Two out of
Five stars
Running time:
99 mins
Not quite as good as it should have been, despite spirited performances from Black and Stiller and Christopher Walken on top crazy bonkers mental form.
What the hell has happened to Barry Levinson’s career? It seems strange that the Oscar-winning director of such films as Rain Man, Diner, Liberty Heights and Bugsy should be reduced to directing a sub-par comedy such as Envy, particularly as Levinson had already covered very similar ground in his own acerbic black comedy about rivalry, Tin Men. This is the equivalent of Francis Ford Coppola deciding to direct Robin Williams in Jack. Well, okay, maybe it’s not quite that bad.
Best Friends, Differing Fortunes
Envy stars Ben Stiller and Jack Black as Tim and Nick, best friends,
neighbours and co-workers, whose relationship is severely tested when one of Nick’s hare-brained get-rich-quick schemes actually succeeds and he becomes the inventor of “Va-poo-rize”, a spray that makes dog crap disappear into thin air.
Naturally, Tim had scoffed at the idea and declined the opportunity to get in on the deal, so he and his wife (Rachel Weisz) can only watch helplessly as Nick and his family spend their fortune in ever more outrageous fashion.
Tim’s increasing sense of envy and frustration is further fuelled by “J-Man” (Christopher Walken) a mysterious character he meets in a bar, who takes it upon himself to help fix Tim’s situation, with disastrous results.
Straight To Video?
There’s an unmistakeable air of ‘Should have gone straight to video’ about Envy, and in fact, it turns out that the film has only been released in order to cash in on Jack Black’s post-School of Rock success – it had previously sat gathering dust at the studio, presumably on a shelf marked ‘Unreleasable’.
That said, it does have its moments, but all of them are entirely dependent on how funny you find Christopher Walken’s performance – he gets all the best lines (and seems to be making them up as he goes along) and completely steals the film as a result.
Stiller does his uptight Everyman routine again, complete with trademarked ‘Angry Moment’ (when he gets fired), but he is curiously restrained for most of the film, where it might have been funnier to see him really cut loose.

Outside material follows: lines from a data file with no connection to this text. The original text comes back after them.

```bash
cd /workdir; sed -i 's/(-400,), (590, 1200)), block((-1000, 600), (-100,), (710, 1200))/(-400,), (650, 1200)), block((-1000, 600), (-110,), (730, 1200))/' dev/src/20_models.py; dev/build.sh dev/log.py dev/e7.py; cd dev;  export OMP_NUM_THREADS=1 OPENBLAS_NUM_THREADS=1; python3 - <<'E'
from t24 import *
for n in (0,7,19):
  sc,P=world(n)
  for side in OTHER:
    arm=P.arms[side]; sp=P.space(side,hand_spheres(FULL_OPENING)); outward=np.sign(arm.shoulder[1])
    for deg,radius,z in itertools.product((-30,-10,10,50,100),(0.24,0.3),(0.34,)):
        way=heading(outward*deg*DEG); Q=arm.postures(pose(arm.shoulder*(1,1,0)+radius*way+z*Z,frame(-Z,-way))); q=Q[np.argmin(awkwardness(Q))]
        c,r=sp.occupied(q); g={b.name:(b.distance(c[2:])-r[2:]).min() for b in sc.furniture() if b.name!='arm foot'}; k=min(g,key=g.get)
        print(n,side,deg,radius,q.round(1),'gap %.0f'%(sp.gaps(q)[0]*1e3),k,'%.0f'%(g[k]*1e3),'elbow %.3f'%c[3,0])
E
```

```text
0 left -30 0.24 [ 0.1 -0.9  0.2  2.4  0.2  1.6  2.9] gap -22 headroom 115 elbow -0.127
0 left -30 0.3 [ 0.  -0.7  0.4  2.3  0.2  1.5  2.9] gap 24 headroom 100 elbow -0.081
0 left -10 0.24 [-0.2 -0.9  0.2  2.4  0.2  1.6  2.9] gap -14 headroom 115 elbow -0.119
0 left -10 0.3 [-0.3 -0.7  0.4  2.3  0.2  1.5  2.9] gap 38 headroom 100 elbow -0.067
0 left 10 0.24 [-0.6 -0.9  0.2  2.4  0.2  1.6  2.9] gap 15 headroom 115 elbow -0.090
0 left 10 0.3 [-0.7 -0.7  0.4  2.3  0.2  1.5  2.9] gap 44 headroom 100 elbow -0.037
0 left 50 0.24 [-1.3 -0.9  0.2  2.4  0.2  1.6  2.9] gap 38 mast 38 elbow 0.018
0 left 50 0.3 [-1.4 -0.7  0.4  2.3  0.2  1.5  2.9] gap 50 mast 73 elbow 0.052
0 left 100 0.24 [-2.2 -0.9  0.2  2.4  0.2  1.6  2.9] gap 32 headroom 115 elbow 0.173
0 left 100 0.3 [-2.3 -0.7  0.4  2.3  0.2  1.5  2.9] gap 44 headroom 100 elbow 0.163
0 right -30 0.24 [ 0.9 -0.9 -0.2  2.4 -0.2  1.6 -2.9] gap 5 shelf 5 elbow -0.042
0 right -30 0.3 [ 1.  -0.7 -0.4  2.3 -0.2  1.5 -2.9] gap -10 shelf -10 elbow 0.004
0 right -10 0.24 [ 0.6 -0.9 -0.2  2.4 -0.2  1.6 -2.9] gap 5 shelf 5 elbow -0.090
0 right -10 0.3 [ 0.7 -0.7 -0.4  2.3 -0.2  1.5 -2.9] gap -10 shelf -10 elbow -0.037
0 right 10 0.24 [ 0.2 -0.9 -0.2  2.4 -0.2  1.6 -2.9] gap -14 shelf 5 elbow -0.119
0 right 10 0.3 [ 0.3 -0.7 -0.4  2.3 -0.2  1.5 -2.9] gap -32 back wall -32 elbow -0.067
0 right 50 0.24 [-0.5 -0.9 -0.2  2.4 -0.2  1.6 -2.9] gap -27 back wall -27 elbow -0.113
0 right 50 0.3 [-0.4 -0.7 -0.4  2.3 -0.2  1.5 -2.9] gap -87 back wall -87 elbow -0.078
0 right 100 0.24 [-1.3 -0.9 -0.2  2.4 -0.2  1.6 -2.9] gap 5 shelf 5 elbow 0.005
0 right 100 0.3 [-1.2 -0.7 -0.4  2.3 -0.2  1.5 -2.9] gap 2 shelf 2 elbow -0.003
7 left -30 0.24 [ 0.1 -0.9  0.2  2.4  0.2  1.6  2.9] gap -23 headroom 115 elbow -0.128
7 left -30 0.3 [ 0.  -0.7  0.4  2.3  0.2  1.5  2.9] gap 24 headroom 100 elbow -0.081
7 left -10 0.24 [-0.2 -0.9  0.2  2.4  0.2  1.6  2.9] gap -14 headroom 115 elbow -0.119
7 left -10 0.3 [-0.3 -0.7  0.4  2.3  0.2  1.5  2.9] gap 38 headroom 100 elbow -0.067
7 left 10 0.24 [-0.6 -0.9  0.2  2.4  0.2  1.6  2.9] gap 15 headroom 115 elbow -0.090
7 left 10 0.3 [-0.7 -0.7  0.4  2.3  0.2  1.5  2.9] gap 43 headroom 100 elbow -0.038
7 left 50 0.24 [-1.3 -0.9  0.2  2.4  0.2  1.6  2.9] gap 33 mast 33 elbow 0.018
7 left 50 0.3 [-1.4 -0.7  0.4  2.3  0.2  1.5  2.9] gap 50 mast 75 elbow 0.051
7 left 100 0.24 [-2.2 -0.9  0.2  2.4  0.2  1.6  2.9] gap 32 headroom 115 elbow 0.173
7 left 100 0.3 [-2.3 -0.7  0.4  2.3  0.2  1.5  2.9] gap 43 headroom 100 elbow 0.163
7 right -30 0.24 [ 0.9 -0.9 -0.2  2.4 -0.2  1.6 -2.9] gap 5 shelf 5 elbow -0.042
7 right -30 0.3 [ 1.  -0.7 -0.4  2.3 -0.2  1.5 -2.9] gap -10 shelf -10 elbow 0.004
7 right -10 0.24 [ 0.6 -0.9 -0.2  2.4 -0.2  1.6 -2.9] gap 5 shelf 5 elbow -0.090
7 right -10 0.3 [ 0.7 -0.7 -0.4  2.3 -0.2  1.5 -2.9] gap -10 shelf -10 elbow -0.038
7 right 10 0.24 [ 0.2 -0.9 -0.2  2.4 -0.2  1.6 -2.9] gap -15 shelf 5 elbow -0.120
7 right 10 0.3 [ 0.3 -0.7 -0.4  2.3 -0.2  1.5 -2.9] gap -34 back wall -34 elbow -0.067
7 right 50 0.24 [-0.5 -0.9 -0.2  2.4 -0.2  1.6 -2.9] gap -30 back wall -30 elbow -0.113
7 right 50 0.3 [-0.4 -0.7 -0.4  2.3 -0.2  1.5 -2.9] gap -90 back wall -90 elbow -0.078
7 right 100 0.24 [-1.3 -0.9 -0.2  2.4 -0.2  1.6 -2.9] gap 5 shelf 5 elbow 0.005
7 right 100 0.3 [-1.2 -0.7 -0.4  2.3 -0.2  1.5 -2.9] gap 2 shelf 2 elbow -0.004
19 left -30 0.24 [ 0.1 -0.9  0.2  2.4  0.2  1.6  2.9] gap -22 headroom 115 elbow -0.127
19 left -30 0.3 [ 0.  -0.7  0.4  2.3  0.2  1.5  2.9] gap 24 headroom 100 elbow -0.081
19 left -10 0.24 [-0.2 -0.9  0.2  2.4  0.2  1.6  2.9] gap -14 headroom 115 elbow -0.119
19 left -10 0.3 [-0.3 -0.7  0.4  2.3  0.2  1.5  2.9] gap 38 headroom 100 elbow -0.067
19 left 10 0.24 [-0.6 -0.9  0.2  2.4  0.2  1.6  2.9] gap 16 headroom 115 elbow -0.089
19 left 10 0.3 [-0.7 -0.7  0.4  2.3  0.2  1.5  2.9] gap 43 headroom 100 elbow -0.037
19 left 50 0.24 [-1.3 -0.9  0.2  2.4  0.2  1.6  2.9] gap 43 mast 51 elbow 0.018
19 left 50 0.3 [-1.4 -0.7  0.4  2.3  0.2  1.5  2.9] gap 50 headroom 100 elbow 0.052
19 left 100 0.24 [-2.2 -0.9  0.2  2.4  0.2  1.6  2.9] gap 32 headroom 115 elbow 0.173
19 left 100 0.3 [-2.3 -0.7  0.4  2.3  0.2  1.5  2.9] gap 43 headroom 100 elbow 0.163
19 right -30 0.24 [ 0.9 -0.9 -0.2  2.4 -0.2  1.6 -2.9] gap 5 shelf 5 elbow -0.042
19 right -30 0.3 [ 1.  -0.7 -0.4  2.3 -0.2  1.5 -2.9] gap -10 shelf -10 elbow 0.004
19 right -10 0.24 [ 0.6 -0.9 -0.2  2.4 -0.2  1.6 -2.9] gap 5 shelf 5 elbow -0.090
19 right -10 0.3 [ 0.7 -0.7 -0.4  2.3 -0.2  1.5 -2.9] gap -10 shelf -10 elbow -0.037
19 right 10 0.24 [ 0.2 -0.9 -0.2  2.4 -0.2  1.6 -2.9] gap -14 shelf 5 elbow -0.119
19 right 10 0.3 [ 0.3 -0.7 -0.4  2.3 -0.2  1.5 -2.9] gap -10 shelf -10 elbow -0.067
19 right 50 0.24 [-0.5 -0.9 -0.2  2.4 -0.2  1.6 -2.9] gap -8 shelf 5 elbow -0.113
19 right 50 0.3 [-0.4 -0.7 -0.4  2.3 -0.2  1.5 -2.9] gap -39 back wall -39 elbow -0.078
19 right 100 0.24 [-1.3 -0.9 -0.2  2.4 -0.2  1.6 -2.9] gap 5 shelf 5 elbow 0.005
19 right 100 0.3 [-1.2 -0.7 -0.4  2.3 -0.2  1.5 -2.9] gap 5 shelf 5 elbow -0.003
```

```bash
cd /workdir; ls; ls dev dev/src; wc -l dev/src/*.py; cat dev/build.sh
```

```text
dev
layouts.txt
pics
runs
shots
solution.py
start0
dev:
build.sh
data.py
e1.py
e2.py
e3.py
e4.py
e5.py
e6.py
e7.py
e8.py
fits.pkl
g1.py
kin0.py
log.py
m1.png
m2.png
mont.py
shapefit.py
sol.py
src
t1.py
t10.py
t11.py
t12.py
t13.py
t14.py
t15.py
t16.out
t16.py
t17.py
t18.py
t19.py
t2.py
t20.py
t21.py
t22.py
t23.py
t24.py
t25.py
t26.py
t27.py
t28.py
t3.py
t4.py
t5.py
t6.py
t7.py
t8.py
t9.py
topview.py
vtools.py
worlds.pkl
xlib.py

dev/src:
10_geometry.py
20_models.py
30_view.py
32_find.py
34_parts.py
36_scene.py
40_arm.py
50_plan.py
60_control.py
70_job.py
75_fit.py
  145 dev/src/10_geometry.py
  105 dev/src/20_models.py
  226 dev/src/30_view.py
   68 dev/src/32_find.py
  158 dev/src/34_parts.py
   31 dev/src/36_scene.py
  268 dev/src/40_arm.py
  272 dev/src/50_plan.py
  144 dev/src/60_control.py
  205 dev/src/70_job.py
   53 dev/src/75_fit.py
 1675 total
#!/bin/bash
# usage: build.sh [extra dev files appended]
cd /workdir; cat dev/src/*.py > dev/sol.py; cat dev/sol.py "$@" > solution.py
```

Similarly, Jack Black gives his character the expected levels of manic energy, but without a snappy script to back him up, he just comes across as slappable rather than loveable. As for the women, they are both horribly underwritten - Rachel Weisz is completely wasted as Tim’s wife, and Amy Poehler does as much as she can, as Nick’s wife, whose bid to be elected to congress comes unstuck after protestors target her with the slogan, “Where does the poo go?”
In short, this could have been a lot better, if it had been rewritten and directed by the Farrelly Brothers, for example. As it is, the only thing saving it from one star ignominy is Walken’s typically off-the-wall performance. See it on video when you won’t resent it for having spent seven quid on it.